Kegiatan belajar-mengajar yang berlangsung di rumah Roehana semakin riuh. Dari anak-anak sampai para ibu muda terlibat proses pendidikan dalam suasana yang menggembirakan. Roehana mulai memperkaya materi pengajaran. Tak hanya membaca dan menulis saja, tapi juga pelajaran agama dengan menyertakan belajar membaca dan menulis Arab agar tidak sekadar menghafal, sebagaimana pelajaran agama di surau-surau. Nenek Roehana, Tuo Sarimin, turut andil dengan memberikan pelajaran keterampilan menyulam, sementara Tuo Sini, adik neneknya yang selain pintar mendongeng juga mengajar anyam-menganyam.

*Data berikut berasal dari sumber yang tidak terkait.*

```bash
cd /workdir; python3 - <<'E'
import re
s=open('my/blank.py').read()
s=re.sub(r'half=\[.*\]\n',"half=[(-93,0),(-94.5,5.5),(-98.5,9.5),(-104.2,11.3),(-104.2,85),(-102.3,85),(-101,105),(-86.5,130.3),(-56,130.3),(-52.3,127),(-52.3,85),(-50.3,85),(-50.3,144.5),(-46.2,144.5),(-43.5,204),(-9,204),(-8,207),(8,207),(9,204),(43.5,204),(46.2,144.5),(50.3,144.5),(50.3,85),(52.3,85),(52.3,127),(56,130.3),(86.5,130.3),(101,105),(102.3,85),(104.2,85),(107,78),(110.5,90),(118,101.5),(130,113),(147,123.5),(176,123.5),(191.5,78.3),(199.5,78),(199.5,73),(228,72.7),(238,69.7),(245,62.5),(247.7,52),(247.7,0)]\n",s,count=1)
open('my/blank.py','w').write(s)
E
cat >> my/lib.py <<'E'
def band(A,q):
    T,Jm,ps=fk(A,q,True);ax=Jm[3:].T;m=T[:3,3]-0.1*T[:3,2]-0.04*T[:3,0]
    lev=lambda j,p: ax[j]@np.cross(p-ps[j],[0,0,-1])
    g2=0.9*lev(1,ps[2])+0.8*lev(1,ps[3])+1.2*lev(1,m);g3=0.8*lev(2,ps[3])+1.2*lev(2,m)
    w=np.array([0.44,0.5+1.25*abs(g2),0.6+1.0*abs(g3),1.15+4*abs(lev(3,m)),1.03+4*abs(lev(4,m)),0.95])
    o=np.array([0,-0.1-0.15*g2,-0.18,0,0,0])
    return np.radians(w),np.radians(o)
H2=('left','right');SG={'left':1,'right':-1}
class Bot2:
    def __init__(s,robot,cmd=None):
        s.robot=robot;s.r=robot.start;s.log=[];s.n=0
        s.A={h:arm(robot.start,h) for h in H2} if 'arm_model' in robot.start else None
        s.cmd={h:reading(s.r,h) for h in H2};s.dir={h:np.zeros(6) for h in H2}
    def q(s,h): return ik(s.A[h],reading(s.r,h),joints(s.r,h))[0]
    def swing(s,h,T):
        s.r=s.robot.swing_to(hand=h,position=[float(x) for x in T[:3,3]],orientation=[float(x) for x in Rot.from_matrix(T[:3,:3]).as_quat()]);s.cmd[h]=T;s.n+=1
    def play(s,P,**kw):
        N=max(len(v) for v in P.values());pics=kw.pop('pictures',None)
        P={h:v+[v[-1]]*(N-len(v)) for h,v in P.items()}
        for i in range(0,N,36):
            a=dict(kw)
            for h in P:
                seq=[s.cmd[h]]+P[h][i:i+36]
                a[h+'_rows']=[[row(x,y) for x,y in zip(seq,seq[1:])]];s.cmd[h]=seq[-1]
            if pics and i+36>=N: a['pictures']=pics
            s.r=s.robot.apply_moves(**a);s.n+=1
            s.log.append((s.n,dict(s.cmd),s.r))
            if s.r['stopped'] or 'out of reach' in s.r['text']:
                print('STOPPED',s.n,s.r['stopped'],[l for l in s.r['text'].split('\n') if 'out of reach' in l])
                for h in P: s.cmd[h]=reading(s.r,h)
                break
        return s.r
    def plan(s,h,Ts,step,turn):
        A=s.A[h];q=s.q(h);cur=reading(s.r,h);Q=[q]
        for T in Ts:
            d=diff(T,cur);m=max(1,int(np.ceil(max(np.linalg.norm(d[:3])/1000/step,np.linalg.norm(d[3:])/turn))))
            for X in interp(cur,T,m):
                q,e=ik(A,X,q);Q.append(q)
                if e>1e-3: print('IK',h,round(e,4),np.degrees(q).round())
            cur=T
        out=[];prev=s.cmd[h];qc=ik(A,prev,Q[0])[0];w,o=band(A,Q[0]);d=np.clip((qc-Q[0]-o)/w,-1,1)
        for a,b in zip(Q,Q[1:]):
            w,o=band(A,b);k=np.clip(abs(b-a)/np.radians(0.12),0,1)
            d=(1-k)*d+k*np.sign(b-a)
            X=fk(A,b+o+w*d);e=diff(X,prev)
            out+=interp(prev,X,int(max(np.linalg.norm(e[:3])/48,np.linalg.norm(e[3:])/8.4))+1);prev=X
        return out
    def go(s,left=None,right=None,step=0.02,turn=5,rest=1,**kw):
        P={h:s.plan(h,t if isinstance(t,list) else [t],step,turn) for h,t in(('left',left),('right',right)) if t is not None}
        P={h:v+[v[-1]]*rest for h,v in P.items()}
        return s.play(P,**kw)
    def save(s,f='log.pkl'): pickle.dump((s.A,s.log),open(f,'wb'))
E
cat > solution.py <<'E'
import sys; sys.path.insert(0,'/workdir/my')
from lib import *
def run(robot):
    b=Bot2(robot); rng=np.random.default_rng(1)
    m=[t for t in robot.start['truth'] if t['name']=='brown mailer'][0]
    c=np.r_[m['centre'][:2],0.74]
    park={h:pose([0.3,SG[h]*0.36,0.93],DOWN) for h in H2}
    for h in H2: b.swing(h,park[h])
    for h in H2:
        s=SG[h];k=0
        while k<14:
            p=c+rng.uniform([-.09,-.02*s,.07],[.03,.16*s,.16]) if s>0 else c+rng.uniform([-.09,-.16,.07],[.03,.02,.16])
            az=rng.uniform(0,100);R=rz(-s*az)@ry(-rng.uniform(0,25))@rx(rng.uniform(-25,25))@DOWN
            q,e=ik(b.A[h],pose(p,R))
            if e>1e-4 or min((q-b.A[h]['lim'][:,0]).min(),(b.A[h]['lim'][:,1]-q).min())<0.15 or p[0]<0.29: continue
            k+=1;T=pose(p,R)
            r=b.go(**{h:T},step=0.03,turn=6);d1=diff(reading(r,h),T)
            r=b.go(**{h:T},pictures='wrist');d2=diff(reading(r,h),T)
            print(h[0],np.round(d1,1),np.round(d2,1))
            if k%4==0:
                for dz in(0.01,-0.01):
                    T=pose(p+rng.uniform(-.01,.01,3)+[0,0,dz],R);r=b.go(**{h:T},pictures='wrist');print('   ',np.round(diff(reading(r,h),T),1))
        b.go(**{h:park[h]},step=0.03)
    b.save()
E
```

Menjalani peran sebagai penyuluh kaum perempuan dilakoni Roehana cukup lama, sejak belia hingga Roehana berusia 24 tahun. Selama kurun waktu itu, Roehana telah melakukan banyak gebrakan untuk mendidik kaum perempuan. Jasa terbesar Roehana tentu saja ketika mendirikan sekolah Kerajinan Amai Setia (KAS) di Kotogadang pada 1911. Sekolah yang mendidik keahlian anak-anak perempuan ini merupakan tindak lanjut dari dideklarasikannya perkumpulan perempuan Kerajinan Amai Setia pada 11 Februari 1911 di mana Roehana didaulat sebagai ketuanya. Di bawah tangan halus Roehana, KAS berkembang pesat. Para istri pejabat Belanda tertarik dengan hasil kerajinan siswi-siswi KAS yang kualitasnya dinilai sudah layak ekspor.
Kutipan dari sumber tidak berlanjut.